Tariffs Can Help Secure U.S. Critical Mineral Supply Chains—if They’re Done Right

Reed Blakemore & Alexis Harmon

Critical minerals have officially entered the tariff spotlight. On Tuesday, U.S. President Donald Trump signed an executive order launching an investigation under Section 232 of the Trade Expansion Act of 1962 to determine whether critical mineral imports impair U.S. national security. The Commerce Department investigation will help determine whether and to what extent the Trump administration will levy tariffs on imports of critical minerals as part of its sweeping global tariff efforts.

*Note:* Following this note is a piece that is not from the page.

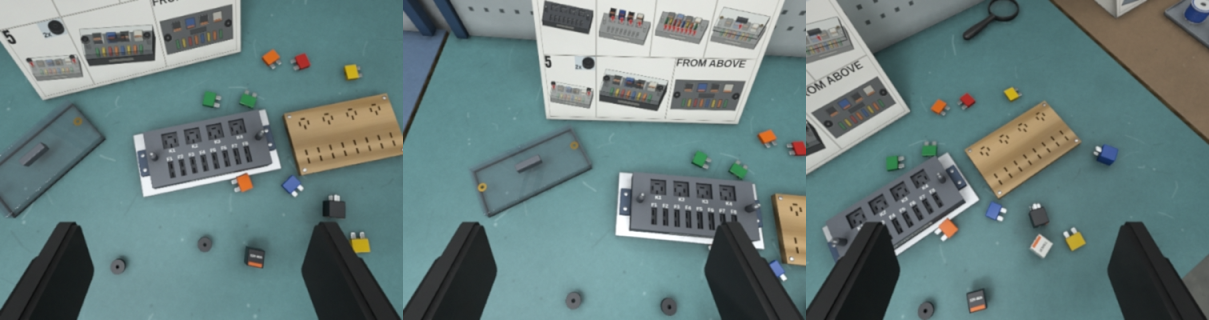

The United States is over 50 percent import-reliant on forty of fifty designated critical minerals. With China dominating many mineral supply chains from extraction to processing to finished products, U.S. policymakers have spent years trying and largely failing to effectively de-risk supply chains. U.S. critical mineral suppliers face a complex set of challenges: volatile and opaque price signals, Chinese market manipulation through subsidies and dumping that undercut other projects, and the inherently higher costs of U.S. projects due to stricter environmental and labor standards.

Now, the Commerce Department has 180 days to assess how imports create vulnerabilities in U.S. critical mineral supply chains, investigate foreign market distortion, and strategize how to boost domestic processing. Tariffs could be highly effective tools in addressing these challenges—but optimal results require a scalpel, not a chainsaw.